When Henry drove home at night, where Kai would be waiting for him at the door, he felt lost and infinitely alone.
It’s hard on parents when their children are sick or disabled. Many doctors and psychologists have taken an interest in this burden, writing books and essays about it. Bouma and Schweitzer, Hastings and Johnson, Sanders, Morgan, Weiss, all the usual suspects have weighed in. They all reached the same conclusion: no chronic illness, no disorder or disability causes parents more suffering than autism. Particularly if it’s a severe case of autism and the child withdraws from them entirely, offering them no recognizable love, no words, no smiles, their grief is as deep as humanly possible.
The parents cited in these studies all say variations on the same things: It costs you so much strength. You feel wired constantly. You’re always looking out for them. You stop doing things for yourself. You don’t go out anymore. You feel ashamed. Friends stop visiting you. You stop spending time with your partner because you’re both too tired.
Many marriages break up under that pressure. Other couples pull even closer together. You need each other, depend on each other. This can give a troubled marriage a new lease on life, one that may turn out to be temporary.
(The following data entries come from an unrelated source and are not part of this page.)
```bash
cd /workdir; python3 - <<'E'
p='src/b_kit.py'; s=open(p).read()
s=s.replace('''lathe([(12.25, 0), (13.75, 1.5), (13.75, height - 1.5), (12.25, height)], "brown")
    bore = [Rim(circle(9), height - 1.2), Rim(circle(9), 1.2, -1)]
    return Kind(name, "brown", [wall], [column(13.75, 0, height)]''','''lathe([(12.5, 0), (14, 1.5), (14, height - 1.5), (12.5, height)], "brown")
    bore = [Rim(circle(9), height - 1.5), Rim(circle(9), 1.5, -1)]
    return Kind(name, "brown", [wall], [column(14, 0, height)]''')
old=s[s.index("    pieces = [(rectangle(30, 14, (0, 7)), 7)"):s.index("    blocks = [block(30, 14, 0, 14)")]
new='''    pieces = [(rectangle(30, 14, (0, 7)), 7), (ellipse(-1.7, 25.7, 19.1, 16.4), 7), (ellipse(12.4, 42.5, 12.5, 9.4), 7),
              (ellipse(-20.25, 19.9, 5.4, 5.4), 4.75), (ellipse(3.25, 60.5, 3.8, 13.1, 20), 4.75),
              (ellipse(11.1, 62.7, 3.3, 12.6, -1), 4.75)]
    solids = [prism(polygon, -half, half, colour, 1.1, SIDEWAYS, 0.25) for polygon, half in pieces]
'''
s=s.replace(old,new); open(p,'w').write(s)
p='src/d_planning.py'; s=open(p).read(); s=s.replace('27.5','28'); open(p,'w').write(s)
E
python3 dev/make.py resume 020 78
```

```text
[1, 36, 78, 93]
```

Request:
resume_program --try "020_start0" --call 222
That turned out to be the case for Henry and Anat.
The two of them met when they were young. Henry, the aspiring neurologist from South Africa, and Anat, the career student from Israel. They were so different, had so very much to say to one another, each exploring a new world. But over the years, they drifted ever further apart. Henry strove onward in the scientific world, going from success to success, while Anat immersed herself in color theory and meditation, searching for the meaning of life. Their marriage wouldn’t have lasted as long if it hadn’t been for the girls and Kai. But Kai couldn’t keep them together forever. One day the two of them realized that they weren’t lovers anymore, merely good friends and great parents. They separated but continued to live under the same roof. Their marriage was broken, but their family was not.